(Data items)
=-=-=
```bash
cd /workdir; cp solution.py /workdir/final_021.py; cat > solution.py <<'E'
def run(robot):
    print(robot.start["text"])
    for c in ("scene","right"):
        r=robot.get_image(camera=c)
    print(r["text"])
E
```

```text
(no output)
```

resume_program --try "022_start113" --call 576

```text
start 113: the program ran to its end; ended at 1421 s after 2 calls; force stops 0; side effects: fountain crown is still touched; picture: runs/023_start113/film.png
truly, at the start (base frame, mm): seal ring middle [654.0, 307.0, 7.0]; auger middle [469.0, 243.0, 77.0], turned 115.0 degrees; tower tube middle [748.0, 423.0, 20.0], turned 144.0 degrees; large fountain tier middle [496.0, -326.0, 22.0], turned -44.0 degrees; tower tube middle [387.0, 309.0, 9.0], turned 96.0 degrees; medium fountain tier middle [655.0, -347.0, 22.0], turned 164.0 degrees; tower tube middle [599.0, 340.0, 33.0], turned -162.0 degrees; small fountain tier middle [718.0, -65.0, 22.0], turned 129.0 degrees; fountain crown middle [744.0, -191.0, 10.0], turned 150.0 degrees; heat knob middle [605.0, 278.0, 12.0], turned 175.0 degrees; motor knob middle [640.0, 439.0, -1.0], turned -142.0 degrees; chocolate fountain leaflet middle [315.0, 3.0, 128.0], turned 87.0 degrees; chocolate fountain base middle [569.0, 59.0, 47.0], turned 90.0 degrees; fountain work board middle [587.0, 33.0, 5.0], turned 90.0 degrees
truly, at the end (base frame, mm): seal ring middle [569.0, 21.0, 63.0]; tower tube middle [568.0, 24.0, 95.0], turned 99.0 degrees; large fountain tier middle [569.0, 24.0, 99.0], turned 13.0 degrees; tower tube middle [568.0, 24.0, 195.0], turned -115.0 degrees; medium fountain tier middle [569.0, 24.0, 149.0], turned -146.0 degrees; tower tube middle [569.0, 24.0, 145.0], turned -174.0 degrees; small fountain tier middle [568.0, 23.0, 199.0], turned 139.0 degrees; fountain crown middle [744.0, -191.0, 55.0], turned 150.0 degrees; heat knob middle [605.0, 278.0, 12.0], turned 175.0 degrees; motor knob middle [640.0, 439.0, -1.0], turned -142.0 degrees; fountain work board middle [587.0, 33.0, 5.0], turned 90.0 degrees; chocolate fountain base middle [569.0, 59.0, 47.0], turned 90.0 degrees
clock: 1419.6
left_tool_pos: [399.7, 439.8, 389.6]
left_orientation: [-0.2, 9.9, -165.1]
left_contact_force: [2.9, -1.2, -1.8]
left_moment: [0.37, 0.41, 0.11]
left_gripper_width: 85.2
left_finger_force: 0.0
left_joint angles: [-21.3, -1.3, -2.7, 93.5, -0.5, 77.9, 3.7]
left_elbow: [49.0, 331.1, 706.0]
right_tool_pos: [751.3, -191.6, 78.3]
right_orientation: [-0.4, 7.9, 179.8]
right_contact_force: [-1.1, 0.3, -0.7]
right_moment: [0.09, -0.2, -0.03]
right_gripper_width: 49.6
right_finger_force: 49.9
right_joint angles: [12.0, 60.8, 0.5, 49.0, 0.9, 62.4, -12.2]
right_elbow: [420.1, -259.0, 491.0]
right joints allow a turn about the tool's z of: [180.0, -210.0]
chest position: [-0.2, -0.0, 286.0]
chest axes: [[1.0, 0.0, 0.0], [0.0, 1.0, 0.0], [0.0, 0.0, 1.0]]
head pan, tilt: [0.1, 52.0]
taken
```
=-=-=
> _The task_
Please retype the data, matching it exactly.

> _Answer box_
```bash
cd /workdir; cp solution.py /workdir/final_021.py; cat > solution.py <<'E'
def run(robot):
    print(robot.start["text"])
    for c in ("scene","right"):
        r=robot.get_image(camera=c)
    print(r["text"])
E
```

```text
(no output)
```

resume_program --try "022_start113" --call 576

```text
start 113: the program ran to its end; ended at 1421 s after 2 calls; force stops 0; side effects: fountain crown is still touched; picture: runs/023_start113/film.png
truly, at the start (base frame, mm): seal ring middle [654.0, 307.0, 7.0]; auger middle [469.0, 243.0, 77.0], turned 115.0 degrees; tower tube middle [748.0, 423.0, 20.0], turned 144.0 degrees; large fountain tier middle [496.0, -326.0, 22.0], turned -44.0 degrees; tower tube middle [387.0, 309.0, 9.0], turned 96.0 degrees; medium fountain tier middle [655.0, -347.0, 22.0], turned 164.0 degrees; tower tube middle [599.0, 340.0, 33.0], turned -162.0 degrees; small fountain tier middle [718.0, -65.0, 22.0], turned 129.0 degrees; fountain crown middle [744.0, -191.0, 10.0], turned 150.0 degrees; heat knob middle [605.0, 278.0, 12.0], turned 175.0 degrees; motor knob middle [640.0, 439.0, -1.0], turned -142.0 degrees; chocolate fountain leaflet middle [315.0, 3.0, 128.0], turned 87.0 degrees; chocolate fountain base middle [569.0, 59.0, 47.0], turned 90.0 degrees; fountain work board middle [587.0, 33.0, 5.0], turned 90.0 degrees
truly, at the end (base frame, mm): seal ring middle [569.0, 21.0, 63.0]; tower tube middle [568.0, 24.0, 95.0], turned 99.0 degrees; large fountain tier middle [569.0, 24.0, 99.0], turned 13.0 degrees; tower tube middle [568.0, 24.0, 195.0], turned -115.0 degrees; medium fountain tier middle [569.0, 24.0, 149.0], turned -146.0 degrees; tower tube middle [569.0, 24.0, 145.0], turned -174.0 degrees; small fountain tier middle [568.0, 23.0, 199.0], turned 139.0 degrees; fountain crown middle [744.0, -191.0, 55.0], turned 150.0 degrees; heat knob middle [605.0, 278.0, 12.0], turned 175.0 degrees; motor knob middle [640.0, 439.0, -1.0], turned -142.0 degrees; fountain work board middle [587.0, 33.0, 5.0], turned 90.0 degrees; chocolate fountain base middle [569.0, 59.0, 47.0], turned 90.0 degrees
clock: 1419.6
left_tool_pos: [399.7, 439.8, 389.6]
left_orientation: [-0.2, 9.9, -165.1]
left_contact_force: [2.9, -1.2, -1.8]
left_moment: [0.37, 0.41, 0.11]
left_gripper_width: 85.2
left_finger_force: 0.0
left_joint angles: [-21.3, -1.3, -2.7, 93.5, -0.5, 77.9, 3.7]
left_elbow: [49.0, 331.1, 706.0]
right_tool_pos: [751.3, -191.6, 78.3]
right_orientation: [-0.4, 7.9, 179.8]
right_contact_force: [-1.1, 0.3, -0.7]
right_moment: [0.09, -0.2, -0.03]
right_gripper_width: 49.6
right_finger_force: 49.9
right_joint angles: [12.0, 60.8, 0.5, 49.0, 0.9, 62.4, -12.2]
right_elbow: [420.1, -259.0, 491.0]
right joints allow a turn about the tool's z of: [180.0, -210.0]
chest position: [-0.2, -0.0, 286.0]
chest axes: [[1.0, 0.0, 0.0], [0.0, 1.0, 0.0], [0.0, 0.0, 1.0]]
head pan, tilt: [0.1, 52.0]
taken
```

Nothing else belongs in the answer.